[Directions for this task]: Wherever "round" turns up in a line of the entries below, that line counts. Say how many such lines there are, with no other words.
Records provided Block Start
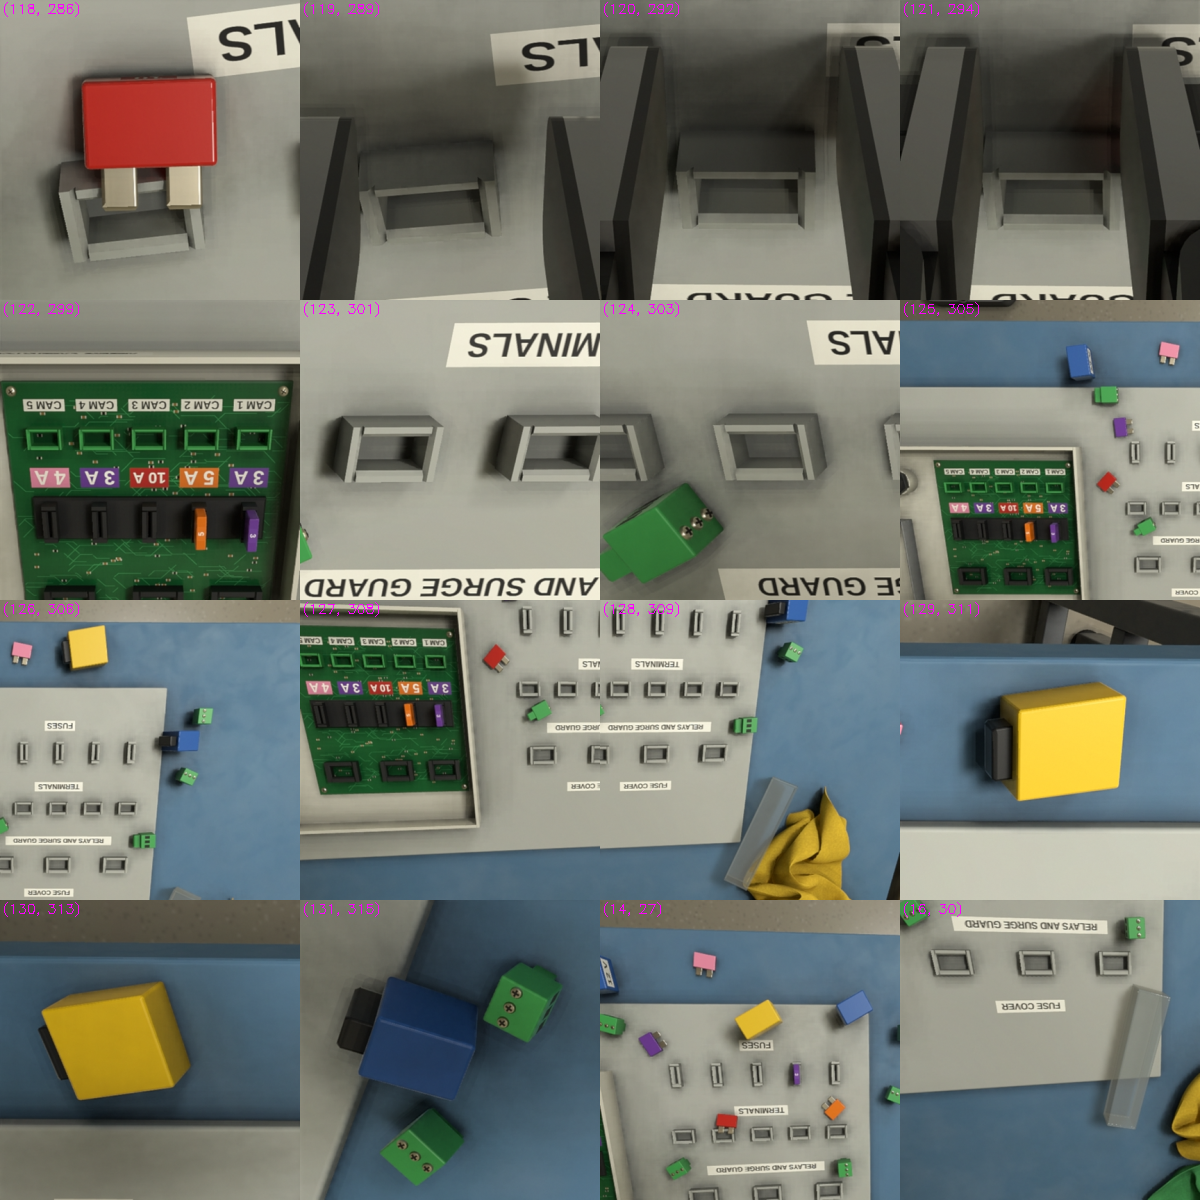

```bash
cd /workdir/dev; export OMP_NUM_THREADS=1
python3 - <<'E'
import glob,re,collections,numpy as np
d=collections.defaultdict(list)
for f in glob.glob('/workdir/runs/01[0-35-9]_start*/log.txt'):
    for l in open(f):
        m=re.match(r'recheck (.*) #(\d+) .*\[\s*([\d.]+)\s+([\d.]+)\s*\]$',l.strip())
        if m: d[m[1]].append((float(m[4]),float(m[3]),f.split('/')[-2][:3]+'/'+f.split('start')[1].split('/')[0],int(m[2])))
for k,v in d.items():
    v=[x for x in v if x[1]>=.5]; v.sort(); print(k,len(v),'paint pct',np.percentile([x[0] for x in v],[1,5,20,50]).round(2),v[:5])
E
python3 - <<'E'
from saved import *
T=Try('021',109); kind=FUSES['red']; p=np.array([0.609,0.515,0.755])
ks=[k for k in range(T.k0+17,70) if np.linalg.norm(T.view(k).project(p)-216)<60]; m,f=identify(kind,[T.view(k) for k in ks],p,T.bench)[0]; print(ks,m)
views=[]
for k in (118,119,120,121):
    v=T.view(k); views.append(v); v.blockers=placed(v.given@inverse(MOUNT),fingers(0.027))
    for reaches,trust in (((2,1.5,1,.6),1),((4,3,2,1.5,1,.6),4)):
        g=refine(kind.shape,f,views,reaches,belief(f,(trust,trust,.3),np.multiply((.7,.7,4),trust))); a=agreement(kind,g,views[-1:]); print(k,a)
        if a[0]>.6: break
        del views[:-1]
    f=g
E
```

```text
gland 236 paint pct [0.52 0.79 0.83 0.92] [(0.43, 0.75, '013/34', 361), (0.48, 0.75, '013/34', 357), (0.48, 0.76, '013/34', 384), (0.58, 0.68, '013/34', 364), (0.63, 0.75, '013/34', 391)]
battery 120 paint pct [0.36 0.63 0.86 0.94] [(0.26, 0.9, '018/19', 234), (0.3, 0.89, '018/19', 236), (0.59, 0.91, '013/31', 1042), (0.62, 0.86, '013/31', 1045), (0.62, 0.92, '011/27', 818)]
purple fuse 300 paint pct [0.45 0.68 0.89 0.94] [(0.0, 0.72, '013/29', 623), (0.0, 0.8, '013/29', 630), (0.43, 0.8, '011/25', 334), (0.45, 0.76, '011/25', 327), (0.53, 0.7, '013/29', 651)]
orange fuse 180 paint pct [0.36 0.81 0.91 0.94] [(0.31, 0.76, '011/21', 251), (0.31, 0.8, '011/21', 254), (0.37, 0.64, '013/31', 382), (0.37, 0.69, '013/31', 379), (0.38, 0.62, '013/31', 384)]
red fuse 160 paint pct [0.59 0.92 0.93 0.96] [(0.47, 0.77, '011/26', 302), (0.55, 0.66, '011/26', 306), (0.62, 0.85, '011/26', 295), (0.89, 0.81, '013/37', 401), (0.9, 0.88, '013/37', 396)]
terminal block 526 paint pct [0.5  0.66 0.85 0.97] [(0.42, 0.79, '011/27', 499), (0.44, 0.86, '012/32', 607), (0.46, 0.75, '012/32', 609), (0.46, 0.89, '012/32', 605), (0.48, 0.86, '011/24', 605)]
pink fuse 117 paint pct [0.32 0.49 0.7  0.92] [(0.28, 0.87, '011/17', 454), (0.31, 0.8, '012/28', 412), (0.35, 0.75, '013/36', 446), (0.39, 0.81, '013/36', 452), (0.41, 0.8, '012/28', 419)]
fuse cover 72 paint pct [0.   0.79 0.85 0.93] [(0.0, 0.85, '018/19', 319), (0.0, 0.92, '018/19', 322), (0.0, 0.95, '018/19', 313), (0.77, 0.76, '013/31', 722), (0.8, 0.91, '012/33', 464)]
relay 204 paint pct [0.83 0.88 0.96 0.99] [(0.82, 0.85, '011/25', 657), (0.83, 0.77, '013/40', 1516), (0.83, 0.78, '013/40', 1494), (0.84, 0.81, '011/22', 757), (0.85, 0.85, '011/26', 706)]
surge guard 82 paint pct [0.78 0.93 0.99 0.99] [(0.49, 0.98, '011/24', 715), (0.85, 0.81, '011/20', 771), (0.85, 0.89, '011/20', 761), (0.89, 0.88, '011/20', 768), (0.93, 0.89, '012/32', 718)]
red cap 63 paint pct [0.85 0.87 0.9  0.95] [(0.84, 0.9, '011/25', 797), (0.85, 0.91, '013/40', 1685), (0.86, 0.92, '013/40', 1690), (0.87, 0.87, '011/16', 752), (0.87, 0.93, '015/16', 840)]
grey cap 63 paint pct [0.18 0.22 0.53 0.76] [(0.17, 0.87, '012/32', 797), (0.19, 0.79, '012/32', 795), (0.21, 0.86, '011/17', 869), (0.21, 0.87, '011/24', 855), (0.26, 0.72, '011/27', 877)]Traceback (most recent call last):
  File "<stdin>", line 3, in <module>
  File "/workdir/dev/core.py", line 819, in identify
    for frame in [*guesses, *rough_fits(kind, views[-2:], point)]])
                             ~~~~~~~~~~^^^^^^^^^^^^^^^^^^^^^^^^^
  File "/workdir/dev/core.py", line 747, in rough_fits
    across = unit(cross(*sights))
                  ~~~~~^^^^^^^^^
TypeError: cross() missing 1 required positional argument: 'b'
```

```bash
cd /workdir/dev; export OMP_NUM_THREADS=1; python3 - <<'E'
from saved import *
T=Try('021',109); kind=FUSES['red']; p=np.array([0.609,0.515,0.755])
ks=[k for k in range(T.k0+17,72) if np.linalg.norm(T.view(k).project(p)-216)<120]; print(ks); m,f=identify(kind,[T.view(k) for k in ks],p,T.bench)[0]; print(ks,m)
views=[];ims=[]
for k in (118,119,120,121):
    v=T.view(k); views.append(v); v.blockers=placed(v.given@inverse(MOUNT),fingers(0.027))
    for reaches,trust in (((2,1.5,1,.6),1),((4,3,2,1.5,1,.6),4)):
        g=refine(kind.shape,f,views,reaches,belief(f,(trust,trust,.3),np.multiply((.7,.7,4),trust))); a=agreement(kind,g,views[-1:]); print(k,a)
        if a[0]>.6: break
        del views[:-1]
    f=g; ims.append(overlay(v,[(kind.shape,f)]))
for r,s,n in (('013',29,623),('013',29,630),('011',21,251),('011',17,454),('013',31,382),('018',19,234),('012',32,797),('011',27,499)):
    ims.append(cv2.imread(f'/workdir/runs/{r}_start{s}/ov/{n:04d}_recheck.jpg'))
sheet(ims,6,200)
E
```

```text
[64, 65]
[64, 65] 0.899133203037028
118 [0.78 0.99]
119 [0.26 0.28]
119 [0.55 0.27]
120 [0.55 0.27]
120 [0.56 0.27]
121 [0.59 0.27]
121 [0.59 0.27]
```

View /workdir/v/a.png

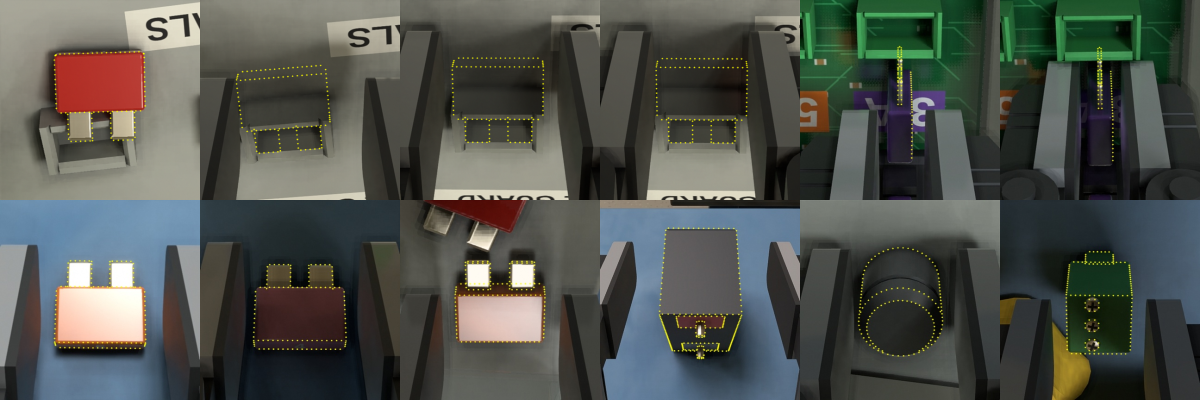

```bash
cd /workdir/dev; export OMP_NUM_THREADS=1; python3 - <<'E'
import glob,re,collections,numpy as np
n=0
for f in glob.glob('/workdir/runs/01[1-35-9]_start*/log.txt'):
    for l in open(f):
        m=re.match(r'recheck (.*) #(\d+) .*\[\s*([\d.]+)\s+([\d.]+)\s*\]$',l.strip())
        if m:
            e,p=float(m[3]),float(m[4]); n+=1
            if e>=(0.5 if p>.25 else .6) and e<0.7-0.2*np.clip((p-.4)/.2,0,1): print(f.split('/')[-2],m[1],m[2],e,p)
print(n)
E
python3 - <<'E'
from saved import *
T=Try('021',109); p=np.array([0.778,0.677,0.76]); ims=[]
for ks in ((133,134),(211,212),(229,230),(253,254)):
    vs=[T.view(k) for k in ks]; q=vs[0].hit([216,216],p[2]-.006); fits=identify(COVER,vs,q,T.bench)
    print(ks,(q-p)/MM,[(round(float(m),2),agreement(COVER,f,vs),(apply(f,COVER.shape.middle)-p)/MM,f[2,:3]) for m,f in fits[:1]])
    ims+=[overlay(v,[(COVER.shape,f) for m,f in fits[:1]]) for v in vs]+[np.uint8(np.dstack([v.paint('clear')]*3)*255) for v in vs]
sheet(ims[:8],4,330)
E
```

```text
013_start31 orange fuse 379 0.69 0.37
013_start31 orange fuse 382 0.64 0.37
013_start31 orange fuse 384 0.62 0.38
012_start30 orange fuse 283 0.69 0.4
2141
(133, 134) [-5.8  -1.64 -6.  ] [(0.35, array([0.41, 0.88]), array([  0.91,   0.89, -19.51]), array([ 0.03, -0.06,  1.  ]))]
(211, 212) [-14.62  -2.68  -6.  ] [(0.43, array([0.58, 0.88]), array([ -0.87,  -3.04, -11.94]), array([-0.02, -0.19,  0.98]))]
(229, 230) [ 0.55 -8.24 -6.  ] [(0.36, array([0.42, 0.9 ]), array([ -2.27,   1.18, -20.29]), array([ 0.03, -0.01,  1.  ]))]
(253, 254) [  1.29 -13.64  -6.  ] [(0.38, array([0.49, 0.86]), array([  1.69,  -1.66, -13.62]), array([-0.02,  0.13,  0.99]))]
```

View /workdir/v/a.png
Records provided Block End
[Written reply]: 2